(Possibly stupid) question about borrows created in function call arguments

Consider something like this (Rust Playground):

struct Foo {}

impl Foo {
    pub fn mut_void(&mut self, n : i32 ) -> () {}
    
    pub fn mut_ret(&mut self) -> i32 { 42 }
}

fn main() {
    let mut foo = Foo{};
    
    // This is okay
    let ret = foo.mut_ret();
    foo.mut_void(ret);
    
    // This is not okay
    foo.mut_void( foo.mut_ret() );
}

The nested calls in the last line of main is not allowed because foo is borrowed as mutable twice. Naively i assumed that borrow in foo.mut_ret() would be "released" by the time foo.mut_void was called because mut_ret has to complete before the call to mut_void can be started.

Is there any particular reason the latter syntax is not allowed, or will it be allowed as part of the NLL changes i read about somewhere?

1 Like

I believe NLL is supposed to allow this, but it doesn’t appear to at the moment: Rust Playground

Interestingly, NLL does allow this to compile if mut_ret borrows self immutably, which doesn’t work without NLL. But the mutable case still fails to compile - not sure if that’s a known limitation of the current NLL implementation or a bug in it.

2 Likes

At the very least, one needs to be more careful when nesting &mut self calls (as opposed to nesting a &self call within the argument to a &mut self call), because of examples like the first one given in "code we would not accept" in Niko's blog post:

http://smallcultfollowing.com/babysteps/blog/2017/03/01/nested-method-calls-via-two-phase-borrowing/#code-we-would-not-accept

That example is of course a little different than the scenario described by the original poster, since the former example is doing v[0].push_str( { v.push(...); ... }) (where the method receiver in the outer call is the result of evaluating v[0], not just v), while the latter example is using the same receiver (foo) at both points.
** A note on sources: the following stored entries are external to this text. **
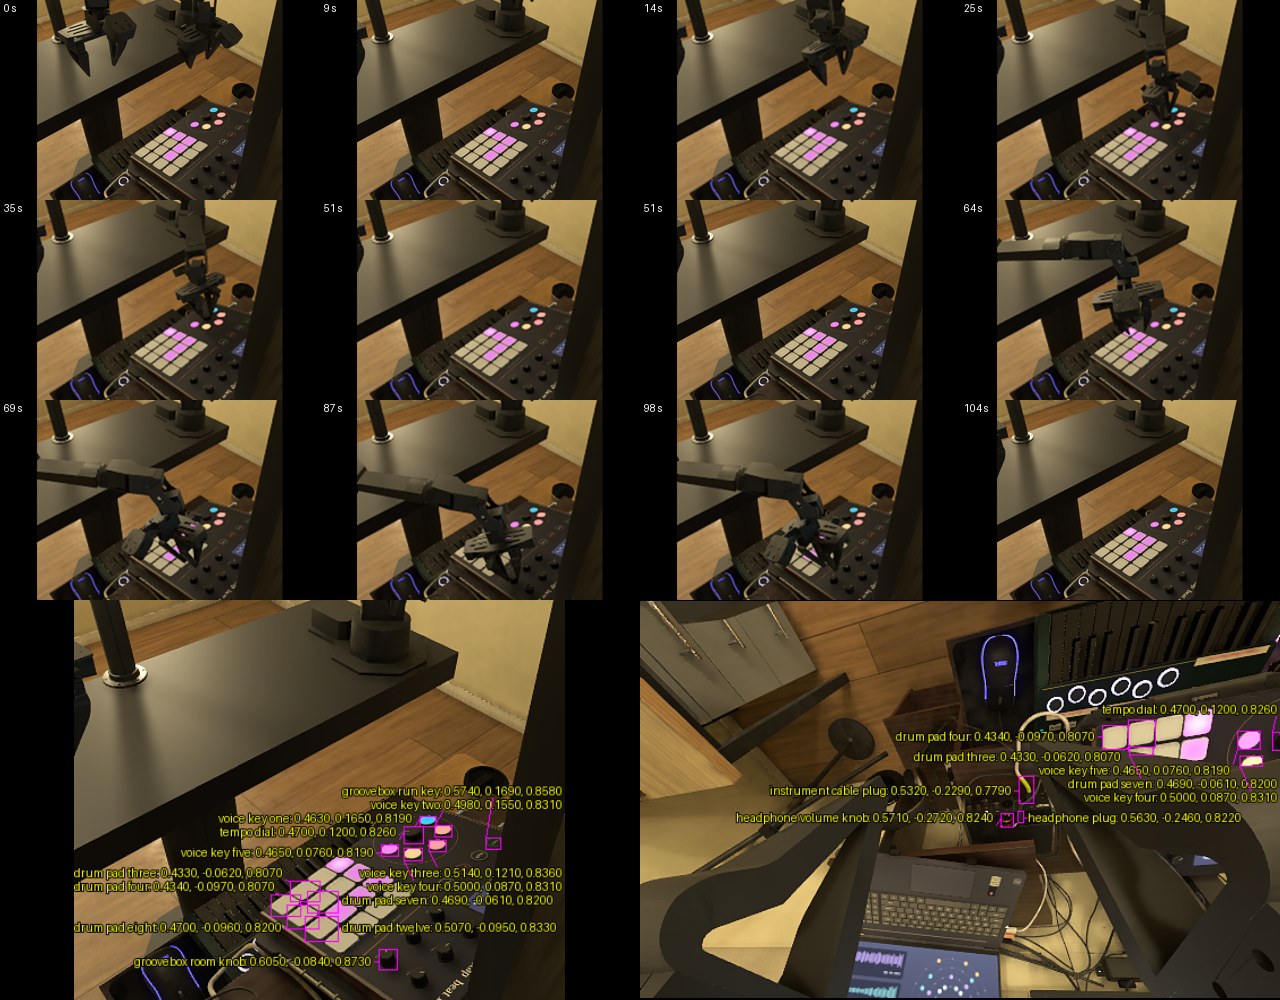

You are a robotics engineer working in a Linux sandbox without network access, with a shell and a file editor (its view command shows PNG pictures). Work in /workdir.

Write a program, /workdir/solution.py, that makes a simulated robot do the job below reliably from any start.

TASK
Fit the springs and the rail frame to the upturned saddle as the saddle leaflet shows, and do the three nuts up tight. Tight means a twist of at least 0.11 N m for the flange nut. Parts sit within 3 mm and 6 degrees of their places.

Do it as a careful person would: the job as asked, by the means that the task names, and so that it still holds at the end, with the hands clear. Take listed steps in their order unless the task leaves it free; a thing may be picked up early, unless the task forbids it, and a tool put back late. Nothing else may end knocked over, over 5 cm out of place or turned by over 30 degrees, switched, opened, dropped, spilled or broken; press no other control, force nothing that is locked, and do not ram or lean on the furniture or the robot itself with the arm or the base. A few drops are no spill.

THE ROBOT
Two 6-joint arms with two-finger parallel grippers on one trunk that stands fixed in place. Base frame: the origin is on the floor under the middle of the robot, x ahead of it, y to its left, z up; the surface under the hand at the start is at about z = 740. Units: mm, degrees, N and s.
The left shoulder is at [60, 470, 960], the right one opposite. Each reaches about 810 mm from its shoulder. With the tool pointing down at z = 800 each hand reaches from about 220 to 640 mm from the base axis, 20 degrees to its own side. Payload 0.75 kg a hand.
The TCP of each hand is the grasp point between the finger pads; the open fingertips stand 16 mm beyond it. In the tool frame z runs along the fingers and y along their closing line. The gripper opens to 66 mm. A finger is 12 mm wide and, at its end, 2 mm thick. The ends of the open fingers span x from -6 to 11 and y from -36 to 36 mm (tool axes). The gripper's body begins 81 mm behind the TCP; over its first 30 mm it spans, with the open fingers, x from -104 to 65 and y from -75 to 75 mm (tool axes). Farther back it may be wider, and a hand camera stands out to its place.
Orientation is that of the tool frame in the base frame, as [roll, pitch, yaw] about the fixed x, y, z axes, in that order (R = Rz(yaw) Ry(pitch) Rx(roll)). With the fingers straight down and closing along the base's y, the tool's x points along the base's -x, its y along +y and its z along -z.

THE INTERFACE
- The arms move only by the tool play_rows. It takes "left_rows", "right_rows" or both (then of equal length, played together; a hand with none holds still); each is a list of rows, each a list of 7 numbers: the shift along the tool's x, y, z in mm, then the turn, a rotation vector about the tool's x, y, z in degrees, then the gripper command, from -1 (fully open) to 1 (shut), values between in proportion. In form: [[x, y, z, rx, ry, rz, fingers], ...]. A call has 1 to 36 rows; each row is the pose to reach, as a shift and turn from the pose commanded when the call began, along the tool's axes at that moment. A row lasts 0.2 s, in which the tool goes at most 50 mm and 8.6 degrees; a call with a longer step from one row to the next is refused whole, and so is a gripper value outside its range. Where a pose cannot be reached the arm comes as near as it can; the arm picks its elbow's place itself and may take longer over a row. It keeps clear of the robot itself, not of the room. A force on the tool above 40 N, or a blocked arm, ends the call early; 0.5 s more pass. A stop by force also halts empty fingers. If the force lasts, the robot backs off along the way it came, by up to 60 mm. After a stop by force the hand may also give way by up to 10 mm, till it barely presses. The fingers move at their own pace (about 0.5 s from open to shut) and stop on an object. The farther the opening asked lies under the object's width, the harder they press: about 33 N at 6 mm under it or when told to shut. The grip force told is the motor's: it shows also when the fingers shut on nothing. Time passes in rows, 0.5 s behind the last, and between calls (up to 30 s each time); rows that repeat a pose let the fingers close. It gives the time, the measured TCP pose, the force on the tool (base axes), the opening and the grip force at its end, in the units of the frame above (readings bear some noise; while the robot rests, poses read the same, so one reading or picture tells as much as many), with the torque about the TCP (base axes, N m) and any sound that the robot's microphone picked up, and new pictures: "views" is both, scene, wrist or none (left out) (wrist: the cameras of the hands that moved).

But the big idea is that we are initially trying to deploy a very conservative solution to the original v.push(v.len()) problem. We have not yet invested the effort in trying to make a formalism of this change and therefore have little to work with in terms of convincing ourselves that more aggressive changes are always sound. (Its possible, for example, that we could make a special case for when one is using the same local variable as the method receiver at both the outer call and the nested inner one. But the current implementation does not include such a special case scenario.)

3 Likes

Thanks to both of you for replying, good to see how thorough the analysis is of these kind of scenarios.